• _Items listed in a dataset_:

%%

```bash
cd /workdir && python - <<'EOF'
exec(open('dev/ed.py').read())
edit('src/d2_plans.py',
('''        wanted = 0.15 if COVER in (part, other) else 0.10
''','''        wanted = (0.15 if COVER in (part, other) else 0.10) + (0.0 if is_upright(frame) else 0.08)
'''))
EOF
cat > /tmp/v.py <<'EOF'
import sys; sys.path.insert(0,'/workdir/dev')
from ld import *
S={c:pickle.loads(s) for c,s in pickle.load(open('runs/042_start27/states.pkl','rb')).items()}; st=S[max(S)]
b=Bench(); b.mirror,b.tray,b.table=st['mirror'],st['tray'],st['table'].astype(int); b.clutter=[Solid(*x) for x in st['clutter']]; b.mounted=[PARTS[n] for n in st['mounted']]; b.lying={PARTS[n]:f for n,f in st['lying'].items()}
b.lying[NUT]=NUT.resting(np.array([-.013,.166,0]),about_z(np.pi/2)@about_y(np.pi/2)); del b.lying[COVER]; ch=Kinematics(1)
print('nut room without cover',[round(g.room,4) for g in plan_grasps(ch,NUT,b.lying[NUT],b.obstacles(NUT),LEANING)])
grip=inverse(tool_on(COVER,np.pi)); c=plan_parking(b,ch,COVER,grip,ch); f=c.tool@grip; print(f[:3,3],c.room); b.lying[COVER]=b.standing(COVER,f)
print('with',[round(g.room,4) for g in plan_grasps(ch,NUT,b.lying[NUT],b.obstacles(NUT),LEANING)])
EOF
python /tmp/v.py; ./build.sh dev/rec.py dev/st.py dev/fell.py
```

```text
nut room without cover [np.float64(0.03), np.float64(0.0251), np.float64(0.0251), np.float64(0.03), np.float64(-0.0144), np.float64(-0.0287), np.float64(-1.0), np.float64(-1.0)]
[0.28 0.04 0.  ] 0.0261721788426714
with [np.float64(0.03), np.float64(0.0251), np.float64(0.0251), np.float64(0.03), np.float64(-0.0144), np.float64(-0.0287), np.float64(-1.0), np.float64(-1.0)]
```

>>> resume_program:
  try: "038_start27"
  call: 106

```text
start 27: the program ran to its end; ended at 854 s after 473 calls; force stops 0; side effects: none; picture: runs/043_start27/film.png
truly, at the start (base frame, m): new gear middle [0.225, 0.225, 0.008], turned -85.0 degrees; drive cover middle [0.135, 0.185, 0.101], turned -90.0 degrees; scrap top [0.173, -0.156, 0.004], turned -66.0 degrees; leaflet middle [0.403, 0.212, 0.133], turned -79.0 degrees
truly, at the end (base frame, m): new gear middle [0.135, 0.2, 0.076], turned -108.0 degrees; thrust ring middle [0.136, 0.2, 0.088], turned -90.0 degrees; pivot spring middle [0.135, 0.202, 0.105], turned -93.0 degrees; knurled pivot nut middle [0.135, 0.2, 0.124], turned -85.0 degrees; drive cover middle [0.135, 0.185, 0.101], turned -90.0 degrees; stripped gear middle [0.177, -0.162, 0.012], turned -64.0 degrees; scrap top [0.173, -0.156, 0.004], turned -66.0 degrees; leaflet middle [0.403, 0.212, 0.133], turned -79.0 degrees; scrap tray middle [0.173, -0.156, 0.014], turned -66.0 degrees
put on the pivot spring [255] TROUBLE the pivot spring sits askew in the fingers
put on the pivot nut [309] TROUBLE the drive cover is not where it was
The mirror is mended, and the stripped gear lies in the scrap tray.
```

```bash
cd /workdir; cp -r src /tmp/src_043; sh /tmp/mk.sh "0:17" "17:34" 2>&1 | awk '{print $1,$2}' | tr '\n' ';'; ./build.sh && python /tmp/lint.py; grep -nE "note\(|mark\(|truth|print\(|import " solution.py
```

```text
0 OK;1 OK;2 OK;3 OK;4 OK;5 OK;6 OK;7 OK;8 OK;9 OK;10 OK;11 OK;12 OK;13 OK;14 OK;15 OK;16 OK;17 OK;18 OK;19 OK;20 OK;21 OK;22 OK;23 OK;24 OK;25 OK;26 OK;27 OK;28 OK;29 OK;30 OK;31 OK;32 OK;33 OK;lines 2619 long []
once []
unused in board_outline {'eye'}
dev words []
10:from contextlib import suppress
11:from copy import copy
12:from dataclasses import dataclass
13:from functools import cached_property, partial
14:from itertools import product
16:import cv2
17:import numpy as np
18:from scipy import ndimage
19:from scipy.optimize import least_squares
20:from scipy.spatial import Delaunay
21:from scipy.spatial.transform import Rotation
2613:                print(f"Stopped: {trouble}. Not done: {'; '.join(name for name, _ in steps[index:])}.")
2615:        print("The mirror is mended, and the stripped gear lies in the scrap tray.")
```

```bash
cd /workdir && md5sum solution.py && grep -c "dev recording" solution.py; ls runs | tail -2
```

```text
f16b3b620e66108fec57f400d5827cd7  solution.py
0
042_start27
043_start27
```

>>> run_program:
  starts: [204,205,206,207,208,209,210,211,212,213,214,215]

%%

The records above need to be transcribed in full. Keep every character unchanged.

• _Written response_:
```bash
cd /workdir && python - <<'EOF'
exec(open('dev/ed.py').read())
edit('src/d2_plans.py',
('''        wanted = 0.15 if COVER in (part, other) else 0.10
''','''        wanted = (0.15 if COVER in (part, other) else 0.10) + (0.0 if is_upright(frame) else 0.08)
'''))
EOF
cat > /tmp/v.py <<'EOF'
import sys; sys.path.insert(0,'/workdir/dev')
from ld import *
S={c:pickle.loads(s) for c,s in pickle.load(open('runs/042_start27/states.pkl','rb')).items()}; st=S[max(S)]
b=Bench(); b.mirror,b.tray,b.table=st['mirror'],st['tray'],st['table'].astype(int); b.clutter=[Solid(*x) for x in st['clutter']]; b.mounted=[PARTS[n] for n in st['mounted']]; b.lying={PARTS[n]:f for n,f in st['lying'].items()}
b.lying[NUT]=NUT.resting(np.array([-.013,.166,0]),about_z(np.pi/2)@about_y(np.pi/2)); del b.lying[COVER]; ch=Kinematics(1)
print('nut room without cover',[round(g.room,4) for g in plan_grasps(ch,NUT,b.lying[NUT],b.obstacles(NUT),LEANING)])
grip=inverse(tool_on(COVER,np.pi)); c=plan_parking(b,ch,COVER,grip,ch); f=c.tool@grip; print(f[:3,3],c.room); b.lying[COVER]=b.standing(COVER,f)
print('with',[round(g.room,4) for g in plan_grasps(ch,NUT,b.lying[NUT],b.obstacles(NUT),LEANING)])
EOF
python /tmp/v.py; ./build.sh dev/rec.py dev/st.py dev/fell.py
```

```text
nut room without cover [np.float64(0.03), np.float64(0.0251), np.float64(0.0251), np.float64(0.03), np.float64(-0.0144), np.float64(-0.0287), np.float64(-1.0), np.float64(-1.0)]
[0.28 0.04 0.  ] 0.0261721788426714
with [np.float64(0.03), np.float64(0.0251), np.float64(0.0251), np.float64(0.03), np.float64(-0.0144), np.float64(-0.0287), np.float64(-1.0), np.float64(-1.0)]
```

>>> resume_program:
  try: "038_start27"
  call: 106

```text
start 27: the program ran to its end; ended at 854 s after 473 calls; force stops 0; side effects: none; picture: runs/043_start27/film.png
truly, at the start (base frame, m): new gear middle [0.225, 0.225, 0.008], turned -85.0 degrees; drive cover middle [0.135, 0.185, 0.101], turned -90.0 degrees; scrap top [0.173, -0.156, 0.004], turned -66.0 degrees; leaflet middle [0.403, 0.212, 0.133], turned -79.0 degrees
truly, at the end (base frame, m): new gear middle [0.135, 0.2, 0.076], turned -108.0 degrees; thrust ring middle [0.136, 0.2, 0.088], turned -90.0 degrees; pivot spring middle [0.135, 0.202, 0.105], turned -93.0 degrees; knurled pivot nut middle [0.135, 0.2, 0.124], turned -85.0 degrees; drive cover middle [0.135, 0.185, 0.101], turned -90.0 degrees; stripped gear middle [0.177, -0.162, 0.012], turned -64.0 degrees; scrap top [0.173, -0.156, 0.004], turned -66.0 degrees; leaflet middle [0.403, 0.212, 0.133], turned -79.0 degrees; scrap tray middle [0.173, -0.156, 0.014], turned -66.0 degrees
put on the pivot spring [255] TROUBLE the pivot spring sits askew in the fingers
put on the pivot nut [309] TROUBLE the drive cover is not where it was
The mirror is mended, and the stripped gear lies in the scrap tray.
```

```bash
cd /workdir; cp -r src /tmp/src_043; sh /tmp/mk.sh "0:17" "17:34" 2>&1 | awk '{print $1,$2}' | tr '\n' ';'; ./build.sh && python /tmp/lint.py; grep -nE "note\(|mark\(|truth|print\(|import " solution.py
```

```text
0 OK;1 OK;2 OK;3 OK;4 OK;5 OK;6 OK;7 OK;8 OK;9 OK;10 OK;11 OK;12 OK;13 OK;14 OK;15 OK;16 OK;17 OK;18 OK;19 OK;20 OK;21 OK;22 OK;23 OK;24 OK;25 OK;26 OK;27 OK;28 OK;29 OK;30 OK;31 OK;32 OK;33 OK;lines 2619 long []
once []
unused in board_outline {'eye'}
dev words []
10:from contextlib import suppress
11:from copy import copy
12:from dataclasses import dataclass
13:from functools import cached_property, partial
14:from itertools import product
16:import cv2
17:import numpy as np
18:from scipy import ndimage
19:from scipy.optimize import least_squares
20:from scipy.spatial import Delaunay
21:from scipy.spatial.transform import Rotation
2613:                print(f"Stopped: {trouble}. Not done: {'; '.join(name for name, _ in steps[index:])}.")
2615:        print("The mirror is mended, and the stripped gear lies in the scrap tray.")
```

```bash
cd /workdir && md5sum solution.py && grep -c "dev recording" solution.py; ls runs | tail -2
```

```text
f16b3b620e66108fec57f400d5827cd7  solution.py
0
042_start27
043_start27
```

>>> run_program:
  starts: [204,205,206,207,208,209,210,211,212,213,214,215]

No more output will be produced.